É certo que a situação descrita no texto é apenas um ajuntamento social e não uma reunião de caráter espiritual; mas é verdade também que as pessoas que ali estavam reunidas não eram outras que não “os que professam crer na verdade”, para usar suas próprias palavras.

Todos sabemos que existem músicas boas e más; sacras e profanas, espirituais e sensuais, divinas e satânicas. No entanto, imaginar alguém que professa crer na verdade executando música que motiva o pranto nos anjos, leva-nos a concluir que a linha divisória entre o divino e o maligno, nesse assunto, pode não ser tão clara e evidente como às vezes imaginamos. É demasiado sutil para ser subestimada. Às vezes, quase impossível de ser discernida.

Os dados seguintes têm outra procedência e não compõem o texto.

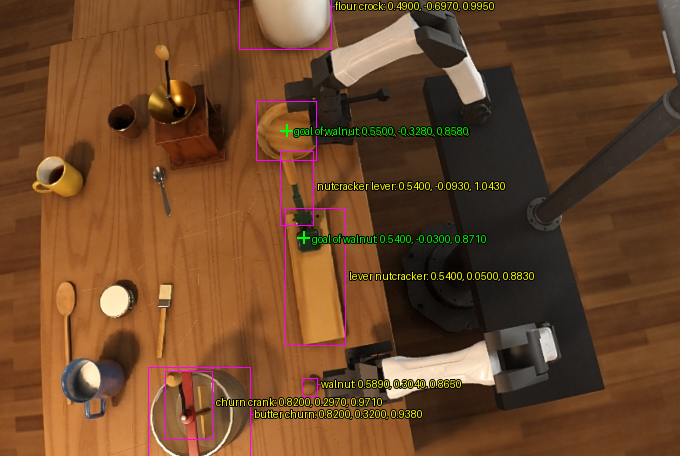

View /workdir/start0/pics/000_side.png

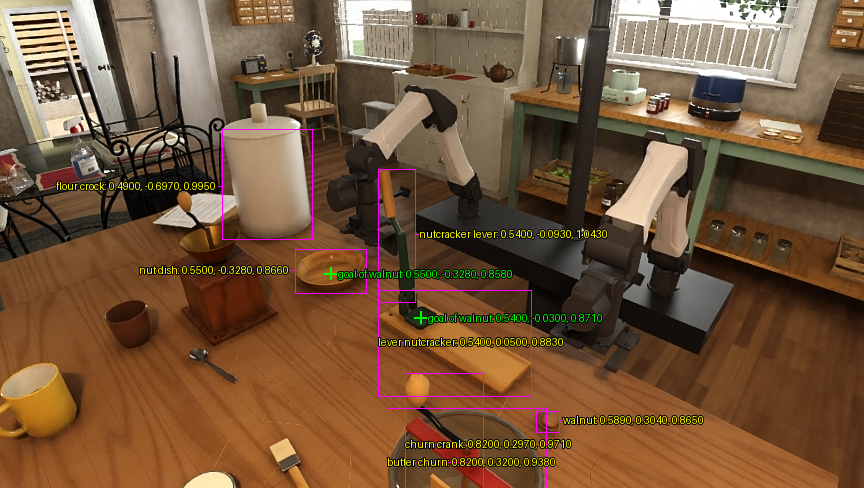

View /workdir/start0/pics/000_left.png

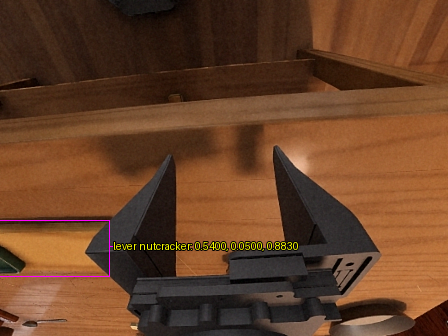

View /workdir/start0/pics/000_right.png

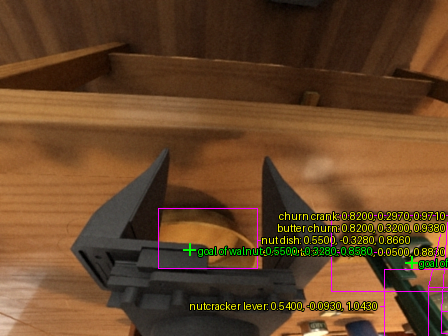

Ao ler o comentário citado, de repente, minha mente começou a divagar. Observei-me a mim mesmo assentado a um piano, num culto sabático, acompanhando os serviços de adoração. Contemplei-me imaginariamente participando do louvor que solistas e grupos vocais apresentavam, e pelos quais eu era em grande parte responsável; por tê-los ensinado e por haver escolhido o repertório a ser executado. Seriam aquelas músicas, realmente, um louvor a Deus? Estariam os anjos observadores agradando-se da melodia, da harmonia, do estilo e do ritmo apresentados? Ou meu modo de tocar, minha maneira de conduzir o que eu sempre considerei “louvor”, faziam “os anjos chorarem”?

Como pastores precisamos buscar tornar o culto uma experiência espiritual real. Para os adoradores, um encontro com Deus. Mas será que tal experiência não estaria sendo grandemente prejudicada em nossas congregações, talvez até anulada, pela maneira como o povo é orientado a cantar, ou o modo como os tecladistas tocam seus instrumentos, pelo espírito com que o louvor é executado, pela maneira com que os músicos se relacionam entre si e pelo motivo pelo qual cantam?

“O cântico faz parte do culto a Deus, mas a maneira descuidada em que freqüentemente é dirigido, nem é uma recomendação para a verdade, nem uma honra para Deus”, diz Ellen White (Review and Herald, 24/07/1883). E mais: “A música pode ser um grande poder para o bem; contudo não tiramos o máximo proveito dessa parte do culto.” (Evangelismo, pág. 505).

Tenho a impressão de que esses dois pensamentos são suficientes para abrir-nos os olhos para a realidade de que as coisas podem não estar tão bem, como às vezes imaginamos, no aspecto musical da liturgia em nossas igrejas.

Adoração

A agitação e a superficialidade que caracterizam o homem moderno, acrescidas da tecnologia que materializou muitos sonhos que antes não passavam de fantasia, fizeram da existência humana uma experiência extremamente sensual e materialista, que obliterou na mente de muitos a percepção do verdadeiro objetivo e da razão primordial do culto.

É possível que ao ser feita a pergunta: “Por que razão uma pessoa deve ir à igreja?”, sejam ouvidas respostas como: “porque é agradável”, “porque fomos ensinados e nos acostumamos a fazer assim”, “para ouvir um sermão”, ou “para apreciar belos cânticos, artisticamente apresentados”. Essas respostas, na verdade, não são inverídicas em si mesmas. Porém, seriam esses os únicos motivos que deveriam nos conduzir à reunião de culto?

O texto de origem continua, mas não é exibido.